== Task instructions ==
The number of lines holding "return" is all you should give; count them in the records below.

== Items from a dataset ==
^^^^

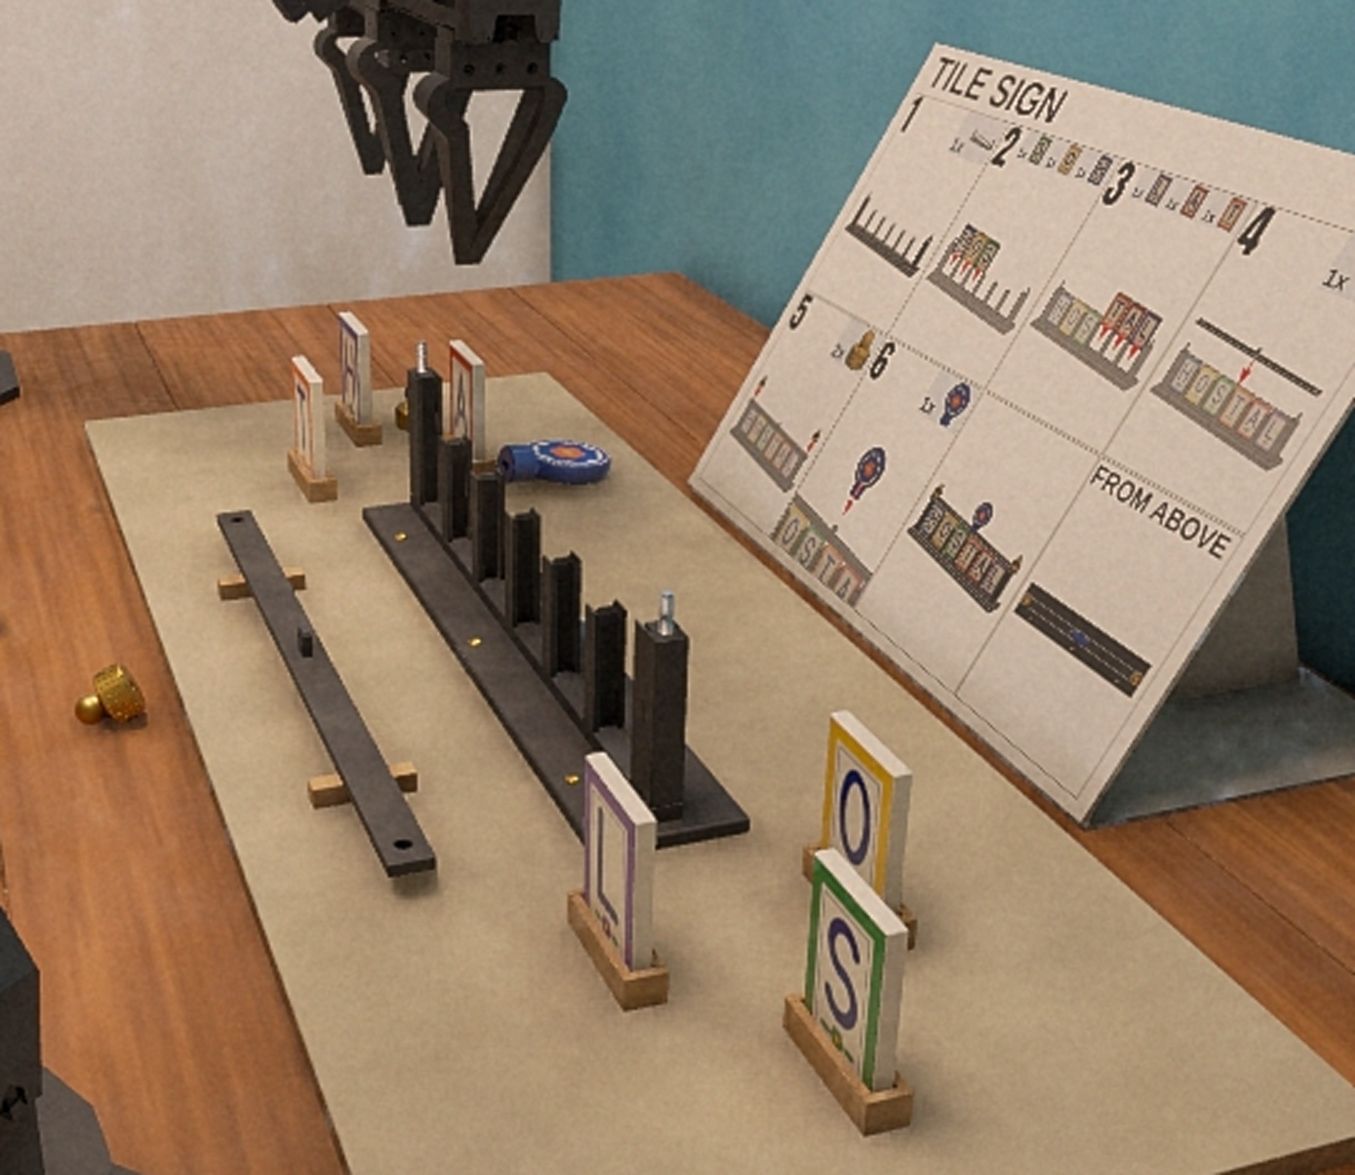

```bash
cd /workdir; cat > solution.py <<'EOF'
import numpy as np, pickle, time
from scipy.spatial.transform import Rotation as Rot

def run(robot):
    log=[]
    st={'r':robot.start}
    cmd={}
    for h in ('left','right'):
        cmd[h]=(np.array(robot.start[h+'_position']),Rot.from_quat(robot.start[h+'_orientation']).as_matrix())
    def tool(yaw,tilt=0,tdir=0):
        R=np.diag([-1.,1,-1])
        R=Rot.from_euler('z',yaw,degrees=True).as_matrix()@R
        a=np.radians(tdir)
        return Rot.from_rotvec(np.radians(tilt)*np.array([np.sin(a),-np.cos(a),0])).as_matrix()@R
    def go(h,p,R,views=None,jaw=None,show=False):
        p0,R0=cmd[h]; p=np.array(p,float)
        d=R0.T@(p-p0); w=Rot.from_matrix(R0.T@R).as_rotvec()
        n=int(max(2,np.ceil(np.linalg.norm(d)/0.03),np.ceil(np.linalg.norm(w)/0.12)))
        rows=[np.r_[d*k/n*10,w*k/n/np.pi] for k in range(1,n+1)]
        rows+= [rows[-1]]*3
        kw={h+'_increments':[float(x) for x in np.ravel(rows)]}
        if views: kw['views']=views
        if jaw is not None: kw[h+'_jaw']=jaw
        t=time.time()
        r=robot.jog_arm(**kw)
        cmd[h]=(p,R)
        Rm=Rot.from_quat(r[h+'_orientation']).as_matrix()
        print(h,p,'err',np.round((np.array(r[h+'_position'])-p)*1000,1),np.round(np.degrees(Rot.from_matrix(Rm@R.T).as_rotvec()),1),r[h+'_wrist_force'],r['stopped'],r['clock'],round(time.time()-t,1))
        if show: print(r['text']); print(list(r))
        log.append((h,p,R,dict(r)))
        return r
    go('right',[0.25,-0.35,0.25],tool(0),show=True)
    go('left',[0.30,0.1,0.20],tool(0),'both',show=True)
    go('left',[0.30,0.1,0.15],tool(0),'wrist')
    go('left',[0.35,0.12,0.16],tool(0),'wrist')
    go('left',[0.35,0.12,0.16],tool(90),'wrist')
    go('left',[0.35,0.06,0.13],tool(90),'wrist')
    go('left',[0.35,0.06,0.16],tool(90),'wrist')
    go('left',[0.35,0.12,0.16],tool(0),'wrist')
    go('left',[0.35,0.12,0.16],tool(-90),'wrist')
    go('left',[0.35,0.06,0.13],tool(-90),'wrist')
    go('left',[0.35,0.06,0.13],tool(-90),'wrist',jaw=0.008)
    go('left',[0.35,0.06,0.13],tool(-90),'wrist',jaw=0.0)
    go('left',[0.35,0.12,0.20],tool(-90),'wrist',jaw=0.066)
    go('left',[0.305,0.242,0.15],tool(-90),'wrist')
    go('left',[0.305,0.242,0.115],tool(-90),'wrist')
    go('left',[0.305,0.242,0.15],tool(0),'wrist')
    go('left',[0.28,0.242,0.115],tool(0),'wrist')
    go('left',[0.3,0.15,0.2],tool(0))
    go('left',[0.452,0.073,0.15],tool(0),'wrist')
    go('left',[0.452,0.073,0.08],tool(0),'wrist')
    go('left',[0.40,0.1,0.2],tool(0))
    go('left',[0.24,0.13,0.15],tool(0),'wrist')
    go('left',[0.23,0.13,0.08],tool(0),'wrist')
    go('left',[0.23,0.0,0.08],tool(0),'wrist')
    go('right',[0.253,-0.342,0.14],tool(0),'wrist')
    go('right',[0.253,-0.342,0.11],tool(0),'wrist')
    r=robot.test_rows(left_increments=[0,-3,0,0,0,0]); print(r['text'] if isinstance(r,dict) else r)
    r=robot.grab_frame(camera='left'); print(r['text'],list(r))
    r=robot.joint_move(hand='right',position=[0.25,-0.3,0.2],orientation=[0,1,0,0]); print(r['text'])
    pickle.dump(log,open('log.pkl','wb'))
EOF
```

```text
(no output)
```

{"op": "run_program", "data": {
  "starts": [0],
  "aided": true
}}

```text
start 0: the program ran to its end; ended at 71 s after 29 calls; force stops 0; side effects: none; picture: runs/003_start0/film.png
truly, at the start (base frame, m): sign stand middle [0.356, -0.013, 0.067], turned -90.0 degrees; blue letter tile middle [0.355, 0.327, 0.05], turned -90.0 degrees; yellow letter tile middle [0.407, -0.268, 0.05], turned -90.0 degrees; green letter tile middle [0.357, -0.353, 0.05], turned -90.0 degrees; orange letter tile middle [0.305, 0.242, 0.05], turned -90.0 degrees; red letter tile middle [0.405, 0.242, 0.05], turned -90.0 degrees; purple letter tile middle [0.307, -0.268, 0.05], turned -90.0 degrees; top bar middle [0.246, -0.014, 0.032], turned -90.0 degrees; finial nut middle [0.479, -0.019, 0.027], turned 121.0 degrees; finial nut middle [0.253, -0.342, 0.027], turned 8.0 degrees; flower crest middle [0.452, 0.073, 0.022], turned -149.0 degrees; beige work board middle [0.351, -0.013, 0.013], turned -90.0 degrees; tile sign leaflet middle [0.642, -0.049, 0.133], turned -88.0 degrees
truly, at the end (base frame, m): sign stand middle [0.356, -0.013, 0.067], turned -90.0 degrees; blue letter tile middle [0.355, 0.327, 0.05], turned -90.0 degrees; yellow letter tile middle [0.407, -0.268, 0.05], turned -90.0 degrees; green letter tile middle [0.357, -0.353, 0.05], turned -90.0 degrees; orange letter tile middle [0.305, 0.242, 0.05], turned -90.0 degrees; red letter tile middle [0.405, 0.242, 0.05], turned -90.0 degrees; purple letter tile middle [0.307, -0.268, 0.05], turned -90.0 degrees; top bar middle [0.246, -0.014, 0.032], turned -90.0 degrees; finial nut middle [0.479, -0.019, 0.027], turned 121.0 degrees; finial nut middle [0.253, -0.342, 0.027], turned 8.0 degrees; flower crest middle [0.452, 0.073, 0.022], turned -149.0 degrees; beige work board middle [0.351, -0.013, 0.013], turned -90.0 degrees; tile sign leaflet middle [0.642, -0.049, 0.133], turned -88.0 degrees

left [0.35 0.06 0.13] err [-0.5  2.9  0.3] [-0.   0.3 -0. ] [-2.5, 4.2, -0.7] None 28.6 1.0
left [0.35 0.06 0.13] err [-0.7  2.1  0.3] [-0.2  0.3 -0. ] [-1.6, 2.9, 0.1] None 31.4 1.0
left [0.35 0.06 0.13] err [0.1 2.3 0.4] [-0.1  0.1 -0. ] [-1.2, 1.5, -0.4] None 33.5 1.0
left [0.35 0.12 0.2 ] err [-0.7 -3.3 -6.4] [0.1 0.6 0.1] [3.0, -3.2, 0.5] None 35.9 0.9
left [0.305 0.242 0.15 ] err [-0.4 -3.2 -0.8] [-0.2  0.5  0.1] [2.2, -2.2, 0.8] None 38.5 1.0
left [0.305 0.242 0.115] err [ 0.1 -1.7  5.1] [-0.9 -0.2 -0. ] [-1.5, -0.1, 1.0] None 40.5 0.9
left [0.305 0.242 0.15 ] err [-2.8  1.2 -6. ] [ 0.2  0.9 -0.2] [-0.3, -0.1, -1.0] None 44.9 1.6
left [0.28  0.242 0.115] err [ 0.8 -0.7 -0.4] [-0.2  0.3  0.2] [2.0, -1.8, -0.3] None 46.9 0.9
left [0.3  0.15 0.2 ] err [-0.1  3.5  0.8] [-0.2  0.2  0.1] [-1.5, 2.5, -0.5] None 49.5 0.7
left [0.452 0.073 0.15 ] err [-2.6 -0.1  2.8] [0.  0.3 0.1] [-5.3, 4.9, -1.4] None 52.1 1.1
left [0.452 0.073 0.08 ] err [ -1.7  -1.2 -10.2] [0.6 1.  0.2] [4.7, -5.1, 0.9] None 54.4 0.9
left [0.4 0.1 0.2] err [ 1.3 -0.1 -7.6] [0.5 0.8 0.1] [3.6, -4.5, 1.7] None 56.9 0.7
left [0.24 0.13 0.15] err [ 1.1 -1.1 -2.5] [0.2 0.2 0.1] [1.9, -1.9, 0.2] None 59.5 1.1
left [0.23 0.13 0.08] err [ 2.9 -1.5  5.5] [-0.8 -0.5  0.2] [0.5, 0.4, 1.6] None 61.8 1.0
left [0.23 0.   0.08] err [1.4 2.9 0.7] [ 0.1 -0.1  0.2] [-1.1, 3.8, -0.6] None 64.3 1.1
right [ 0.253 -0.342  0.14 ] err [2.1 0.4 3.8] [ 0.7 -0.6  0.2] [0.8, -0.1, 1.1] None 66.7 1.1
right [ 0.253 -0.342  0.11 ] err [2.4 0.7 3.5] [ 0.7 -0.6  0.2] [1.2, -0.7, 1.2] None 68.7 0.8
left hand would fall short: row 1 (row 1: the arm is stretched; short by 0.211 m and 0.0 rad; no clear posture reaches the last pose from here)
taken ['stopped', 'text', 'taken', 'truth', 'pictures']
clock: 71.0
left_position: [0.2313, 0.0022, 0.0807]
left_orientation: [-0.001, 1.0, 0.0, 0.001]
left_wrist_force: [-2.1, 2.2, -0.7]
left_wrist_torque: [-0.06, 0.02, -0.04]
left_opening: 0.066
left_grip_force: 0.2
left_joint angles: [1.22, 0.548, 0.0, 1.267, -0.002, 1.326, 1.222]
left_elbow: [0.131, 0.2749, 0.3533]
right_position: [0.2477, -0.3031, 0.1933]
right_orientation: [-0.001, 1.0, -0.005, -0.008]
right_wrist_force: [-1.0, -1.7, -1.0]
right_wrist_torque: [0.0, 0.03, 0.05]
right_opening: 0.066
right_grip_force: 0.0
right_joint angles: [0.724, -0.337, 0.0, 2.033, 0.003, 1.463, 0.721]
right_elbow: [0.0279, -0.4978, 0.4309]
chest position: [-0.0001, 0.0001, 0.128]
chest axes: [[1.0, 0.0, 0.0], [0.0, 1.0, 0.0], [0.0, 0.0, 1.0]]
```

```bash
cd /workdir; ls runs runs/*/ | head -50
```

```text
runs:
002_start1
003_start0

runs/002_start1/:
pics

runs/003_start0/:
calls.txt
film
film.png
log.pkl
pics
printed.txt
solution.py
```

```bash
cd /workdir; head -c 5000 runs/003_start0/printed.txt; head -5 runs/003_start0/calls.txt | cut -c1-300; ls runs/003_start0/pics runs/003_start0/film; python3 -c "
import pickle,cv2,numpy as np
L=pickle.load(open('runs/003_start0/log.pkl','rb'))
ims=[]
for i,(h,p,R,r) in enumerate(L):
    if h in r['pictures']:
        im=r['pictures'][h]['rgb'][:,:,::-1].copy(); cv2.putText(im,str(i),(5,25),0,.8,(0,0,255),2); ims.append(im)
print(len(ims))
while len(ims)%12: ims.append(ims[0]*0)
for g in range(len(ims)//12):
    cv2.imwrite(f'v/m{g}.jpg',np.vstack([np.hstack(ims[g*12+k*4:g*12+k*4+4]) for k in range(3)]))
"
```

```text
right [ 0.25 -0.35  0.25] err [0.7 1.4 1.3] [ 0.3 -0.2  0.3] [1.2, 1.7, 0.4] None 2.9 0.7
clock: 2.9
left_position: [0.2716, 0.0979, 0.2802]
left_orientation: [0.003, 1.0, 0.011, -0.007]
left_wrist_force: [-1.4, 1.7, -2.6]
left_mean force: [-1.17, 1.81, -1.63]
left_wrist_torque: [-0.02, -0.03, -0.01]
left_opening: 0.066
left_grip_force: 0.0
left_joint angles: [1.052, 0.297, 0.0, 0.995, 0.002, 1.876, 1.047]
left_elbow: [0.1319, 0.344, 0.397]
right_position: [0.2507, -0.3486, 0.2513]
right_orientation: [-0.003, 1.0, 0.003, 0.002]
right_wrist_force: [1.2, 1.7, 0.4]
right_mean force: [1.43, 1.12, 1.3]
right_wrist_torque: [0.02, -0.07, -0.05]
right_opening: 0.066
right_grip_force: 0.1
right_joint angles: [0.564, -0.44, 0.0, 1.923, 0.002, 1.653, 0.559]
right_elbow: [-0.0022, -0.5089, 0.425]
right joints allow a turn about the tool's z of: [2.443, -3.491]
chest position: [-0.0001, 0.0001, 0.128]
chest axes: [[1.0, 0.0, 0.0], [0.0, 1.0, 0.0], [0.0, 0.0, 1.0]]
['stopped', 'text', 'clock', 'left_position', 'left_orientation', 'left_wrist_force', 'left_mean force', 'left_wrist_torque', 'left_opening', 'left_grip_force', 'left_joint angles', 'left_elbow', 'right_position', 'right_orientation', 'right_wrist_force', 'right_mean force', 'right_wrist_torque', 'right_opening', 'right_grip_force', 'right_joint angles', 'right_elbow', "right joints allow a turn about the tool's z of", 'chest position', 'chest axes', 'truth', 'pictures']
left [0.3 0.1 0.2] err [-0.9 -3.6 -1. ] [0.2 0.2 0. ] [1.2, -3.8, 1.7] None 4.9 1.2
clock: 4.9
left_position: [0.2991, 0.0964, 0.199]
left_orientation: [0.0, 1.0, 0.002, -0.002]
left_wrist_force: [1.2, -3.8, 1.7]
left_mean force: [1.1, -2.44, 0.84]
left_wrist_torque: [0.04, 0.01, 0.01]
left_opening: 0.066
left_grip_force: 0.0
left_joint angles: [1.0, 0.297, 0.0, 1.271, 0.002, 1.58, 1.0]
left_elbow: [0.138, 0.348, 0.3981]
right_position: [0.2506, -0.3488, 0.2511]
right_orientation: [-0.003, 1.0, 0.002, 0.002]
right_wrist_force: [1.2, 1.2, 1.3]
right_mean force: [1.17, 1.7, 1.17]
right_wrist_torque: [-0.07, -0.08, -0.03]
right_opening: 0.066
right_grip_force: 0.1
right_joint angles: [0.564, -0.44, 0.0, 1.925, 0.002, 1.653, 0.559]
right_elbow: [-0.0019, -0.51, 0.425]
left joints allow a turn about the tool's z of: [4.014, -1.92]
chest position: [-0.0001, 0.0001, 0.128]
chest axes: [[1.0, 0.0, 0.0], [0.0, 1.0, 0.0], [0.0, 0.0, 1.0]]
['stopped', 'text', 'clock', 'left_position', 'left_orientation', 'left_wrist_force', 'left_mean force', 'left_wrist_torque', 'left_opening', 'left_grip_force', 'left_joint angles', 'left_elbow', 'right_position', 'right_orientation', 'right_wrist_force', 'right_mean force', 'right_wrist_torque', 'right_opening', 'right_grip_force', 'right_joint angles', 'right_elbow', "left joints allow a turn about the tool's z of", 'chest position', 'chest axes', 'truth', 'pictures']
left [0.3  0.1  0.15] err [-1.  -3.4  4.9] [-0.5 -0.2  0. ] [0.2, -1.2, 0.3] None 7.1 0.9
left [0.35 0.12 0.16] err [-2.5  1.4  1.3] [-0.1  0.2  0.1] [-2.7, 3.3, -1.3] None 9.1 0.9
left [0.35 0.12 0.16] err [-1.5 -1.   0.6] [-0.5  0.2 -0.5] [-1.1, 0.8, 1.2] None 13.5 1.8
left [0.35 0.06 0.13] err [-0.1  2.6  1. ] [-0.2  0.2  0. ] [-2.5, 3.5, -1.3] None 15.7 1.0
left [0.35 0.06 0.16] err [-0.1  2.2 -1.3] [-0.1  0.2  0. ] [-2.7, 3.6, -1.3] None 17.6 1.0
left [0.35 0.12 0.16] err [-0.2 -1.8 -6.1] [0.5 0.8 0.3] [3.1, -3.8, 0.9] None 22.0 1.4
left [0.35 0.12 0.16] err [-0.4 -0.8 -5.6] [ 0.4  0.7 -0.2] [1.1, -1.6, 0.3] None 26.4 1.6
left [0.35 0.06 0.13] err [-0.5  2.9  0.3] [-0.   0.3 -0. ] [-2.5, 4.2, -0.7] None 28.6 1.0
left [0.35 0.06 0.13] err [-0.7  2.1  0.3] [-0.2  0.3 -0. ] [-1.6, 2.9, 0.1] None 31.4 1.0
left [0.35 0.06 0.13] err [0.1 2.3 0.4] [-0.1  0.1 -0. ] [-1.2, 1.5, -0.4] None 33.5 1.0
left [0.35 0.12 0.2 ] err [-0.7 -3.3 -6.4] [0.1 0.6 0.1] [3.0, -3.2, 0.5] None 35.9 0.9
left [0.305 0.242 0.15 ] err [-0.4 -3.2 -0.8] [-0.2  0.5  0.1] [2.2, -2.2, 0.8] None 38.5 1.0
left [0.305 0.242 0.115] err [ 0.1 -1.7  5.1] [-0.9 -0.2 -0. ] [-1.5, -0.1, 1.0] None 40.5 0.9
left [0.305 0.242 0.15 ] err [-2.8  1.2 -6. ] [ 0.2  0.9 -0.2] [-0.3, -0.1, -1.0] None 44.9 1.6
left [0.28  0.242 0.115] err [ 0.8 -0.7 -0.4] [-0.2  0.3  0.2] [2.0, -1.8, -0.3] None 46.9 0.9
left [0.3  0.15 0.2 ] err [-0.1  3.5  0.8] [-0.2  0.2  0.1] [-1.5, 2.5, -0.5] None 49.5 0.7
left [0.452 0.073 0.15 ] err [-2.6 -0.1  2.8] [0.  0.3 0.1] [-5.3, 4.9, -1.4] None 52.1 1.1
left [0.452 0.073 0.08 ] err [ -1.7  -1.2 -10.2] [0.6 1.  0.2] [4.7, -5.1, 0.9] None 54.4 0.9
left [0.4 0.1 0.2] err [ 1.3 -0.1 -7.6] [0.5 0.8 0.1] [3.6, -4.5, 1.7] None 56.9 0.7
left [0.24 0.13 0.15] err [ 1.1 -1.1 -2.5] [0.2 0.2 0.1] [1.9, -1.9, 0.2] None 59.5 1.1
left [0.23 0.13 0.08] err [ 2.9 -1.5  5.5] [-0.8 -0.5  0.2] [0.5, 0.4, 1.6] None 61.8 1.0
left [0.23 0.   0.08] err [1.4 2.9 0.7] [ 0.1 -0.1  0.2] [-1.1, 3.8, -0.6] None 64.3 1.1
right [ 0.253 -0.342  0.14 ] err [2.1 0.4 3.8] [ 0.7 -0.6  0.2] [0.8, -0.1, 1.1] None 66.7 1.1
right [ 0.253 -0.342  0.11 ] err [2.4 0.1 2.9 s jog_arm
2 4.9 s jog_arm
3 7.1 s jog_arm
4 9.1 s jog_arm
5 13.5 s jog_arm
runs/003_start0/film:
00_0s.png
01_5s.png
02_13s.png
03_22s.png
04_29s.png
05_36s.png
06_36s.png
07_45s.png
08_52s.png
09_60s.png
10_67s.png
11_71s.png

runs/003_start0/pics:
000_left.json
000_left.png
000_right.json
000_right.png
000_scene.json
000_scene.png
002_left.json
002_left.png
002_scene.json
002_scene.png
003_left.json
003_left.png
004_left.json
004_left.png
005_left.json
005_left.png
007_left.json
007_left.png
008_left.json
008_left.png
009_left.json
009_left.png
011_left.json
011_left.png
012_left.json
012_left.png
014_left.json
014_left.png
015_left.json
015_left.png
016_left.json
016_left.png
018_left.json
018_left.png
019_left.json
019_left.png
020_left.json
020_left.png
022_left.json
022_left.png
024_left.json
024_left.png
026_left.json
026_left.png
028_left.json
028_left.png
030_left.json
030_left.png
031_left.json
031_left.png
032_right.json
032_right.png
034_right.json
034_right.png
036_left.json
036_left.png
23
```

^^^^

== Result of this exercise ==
2